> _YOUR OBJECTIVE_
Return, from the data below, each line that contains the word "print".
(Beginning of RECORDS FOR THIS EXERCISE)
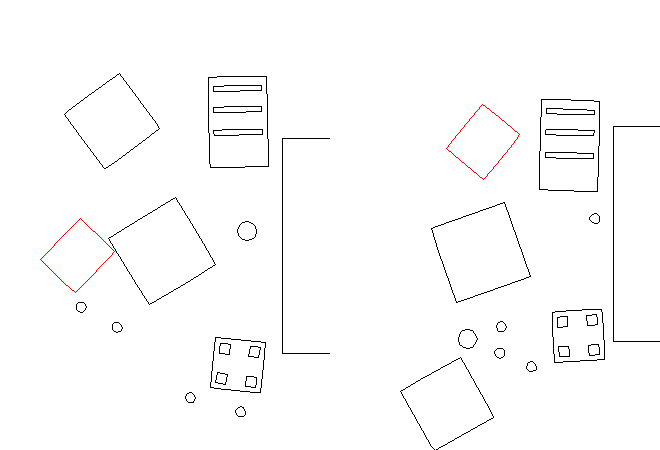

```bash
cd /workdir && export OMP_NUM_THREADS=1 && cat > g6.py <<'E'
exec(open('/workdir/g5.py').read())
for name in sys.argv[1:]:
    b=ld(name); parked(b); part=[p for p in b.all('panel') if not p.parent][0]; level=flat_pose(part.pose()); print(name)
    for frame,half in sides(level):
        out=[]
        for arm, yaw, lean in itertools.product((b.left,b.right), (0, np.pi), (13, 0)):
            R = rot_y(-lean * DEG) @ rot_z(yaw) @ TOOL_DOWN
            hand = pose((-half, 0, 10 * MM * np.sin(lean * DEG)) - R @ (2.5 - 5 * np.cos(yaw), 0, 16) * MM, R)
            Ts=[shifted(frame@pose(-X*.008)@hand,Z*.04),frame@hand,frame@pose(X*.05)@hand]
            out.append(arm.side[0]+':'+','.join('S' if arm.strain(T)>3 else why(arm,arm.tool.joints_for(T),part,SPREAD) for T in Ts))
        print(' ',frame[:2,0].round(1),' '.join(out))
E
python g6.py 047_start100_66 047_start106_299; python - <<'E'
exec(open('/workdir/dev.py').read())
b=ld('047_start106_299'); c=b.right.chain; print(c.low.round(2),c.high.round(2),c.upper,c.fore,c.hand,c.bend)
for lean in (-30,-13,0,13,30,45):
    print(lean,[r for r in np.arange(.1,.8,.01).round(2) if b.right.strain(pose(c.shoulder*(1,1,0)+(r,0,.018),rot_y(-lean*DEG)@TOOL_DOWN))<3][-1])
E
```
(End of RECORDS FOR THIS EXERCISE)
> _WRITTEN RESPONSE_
    b=ld(name); parked(b); part=[p for p in b.all('panel') if not p.parent][0]; level=flat_pose(part.pose()); print(name)
        print(' ',frame[:2,0].round(1),' '.join(out))
b=ld('047_start106_299'); c=b.right.chain; print(c.low.round(2),c.high.round(2),c.upper,c.fore,c.hand,c.bend)
    print(lean,[r for r in np.arange(.1,.8,.01).round(2) if b.right.strain(pose(c.shoulder*(1,1,0)+(r,0,.018),rot_y(-lean*DEG)@TOOL_DOWN))<3][-1])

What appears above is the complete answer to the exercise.